Он улыбается. Листает тетрадь, лежащую перед ним: «Драко. Как ты это сделал?» «Нее-е-ет. Я тебе не Драа-аа-ако сейчас. И не скажу, как я сделал. Надо было слушать в тот раз, когда я предлагал рассказать. А теперь даже не пытайся разговор на другое перевести. Вот это вот что? Что вот это?»
Он забирает у меня из рук письмо и говорит: «Это письмо. К Алу. Обычное письмо. Что здесь такого, Малфой?»
«Во-первых...» - Чувствую, как меня снова зло забирает. - «Во-первых, он Альбус, не Ал. Даже я с первого раза, как мой сын об этом сказал, запомнил, что твоего младшего бесит, когда его называют сокращенным именем этим вот...»
Он проглатывает слюну, пялится на меня удивленно: «Ты говорил со своим сыном об Ала?» «Альбусе.» «Альбусе, да. Ты говорил?» «Ага. Ты представляешь?!» - Раздражаюсь снова сильнее. - «Я говорил. Со своим сыном. О его лучшем друге. Это нормально. С детьми говорить. Вообще. И об их друзьях тоже.»
16.
Он глотает и это. Какое-то время молчит, давая мне успокоиться. Затем спрашивает: «А дальше? Ты сказал - во-первых. Значит, есть и во-вторых. Дальше что?»

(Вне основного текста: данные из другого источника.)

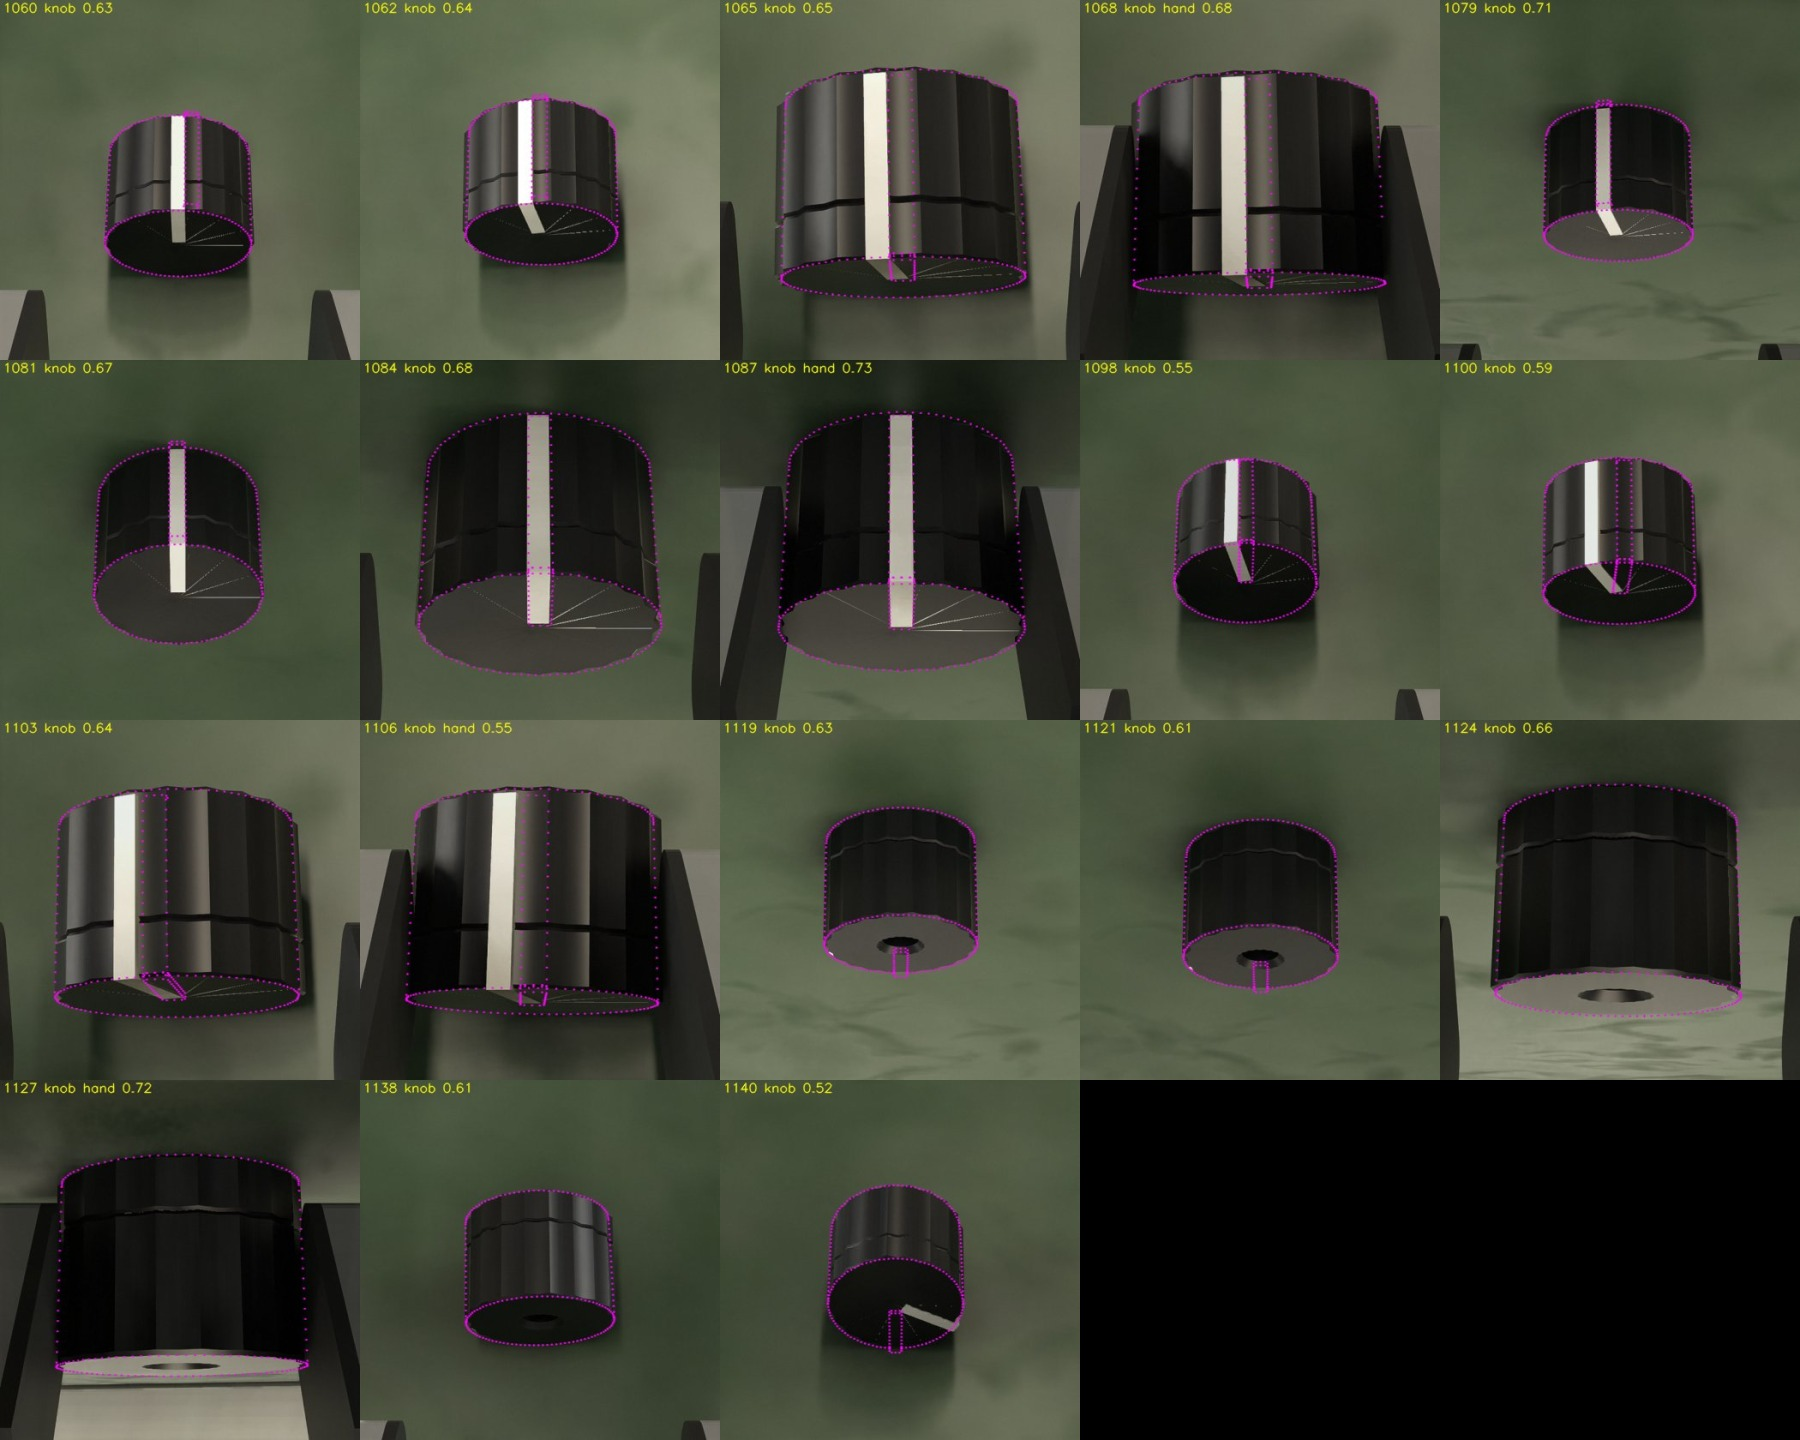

«Дальше то, за что тебя можно было бы удавить без разговоров вообще.» - Тянусь через стола, ногтем чиркаею по листам сложенным. - «Поттер, внимание! Скажи мне, что я с тобой должен сделать за нарушение условия номер один? Первого из двух наших правил? Того, по какому ты никогда никому не говоришь о том, что любишь меня.»
По глазам вижу, что он мне не верит. Смотрит то на меня, то в письмо. Встает из-за стола и стоит. Показываю ему глазами на то, что он держит в руках: «Разверни и прочитай.»
Он листы разворачивает. Бежит взглядом по словам. Вслух ему цитирую то, что он сейчас читает, так, как запомнил сам: «Единственный человек, которого я любил всю жизнь, простил мне всё, не простил лишь, что при знакомстве я демонстративно при людях не пожал ему руку. Скажи мне, ты идиот?»
17.
Не знаю, откуда внезапно на меня накатывает густая, вязкая нежность. Видимо это из-за того, что я произнёс то, что он написал. Но вот она. Нежность. И сквозь нежность, словно сквозь слезы, смотрю, как он снова падает на свой стул. Как поднимает глаза умоляюще. Чувствую, что он тоже уже чуть ли не плачет.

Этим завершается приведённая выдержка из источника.